Выбрать главу

Подобного рода циркуляры попечителей учебных округов не были в те времена редкостью.

Соратник Баумана по революционной работе в подпольных рабочих кружках П. Н. Лепешинcкий дает меткую характеристику гимназическому обучению в те времена:

«Что такое была гимназия восьмидесятых годов — всякий знает, если не по собственному опыту, то хотя бы понаслышке… Мракобесие классных наставников и их свирепая расправа с любителями чтения, не удовлетворявшимися гимназической библиотекой и получавшими книги из городской публичной библиотеки; внезапное посещение теми же воспитателями квартир учеников, причем горе тому несчастному, у которого на столе или в шкафу оказалась бы во время таких посещений запретная литература, вроде, например, Щедрина или Белинского, не говоря уже о Добролюбове, Писареве или Чернышевском; бесконечные формы издевательства над личностью ученика и т. д. и т. д. — обо всем этом много уже писалось и много может порассказать любой из современников, сам испытавший в свое время прелести гимназической муштры в период наиболее свирепой общественной реакции в России»{П. Н. Лепешинский. На повороте. М.,1936, стр. 8.}.

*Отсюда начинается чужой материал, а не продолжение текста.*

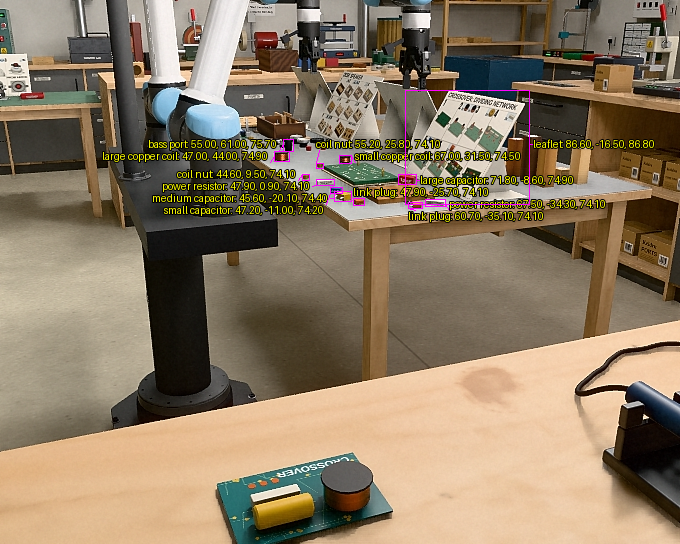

Другой современник Баумана — С. И. Мицкевич — дает яркую картину «классической муштры» — экзамен по латинскому языку:

«На первом экзамене — в письменной работе, переводе с русского на латинский (extemporalia) — я сделал одну ошибку: вместо сослагательного наклонения употребил изъявительное; это с моей стороны была простая описка: одно наклонение от другого отличалось только одной буквой. И вот за опущение этой одной буквы я получил двойку, что почти определяло провал всех моих трудов за два с половиной года»{С. И. Мицкевич Революционная Москва (1888–1905) М., 1940, стр 51.}.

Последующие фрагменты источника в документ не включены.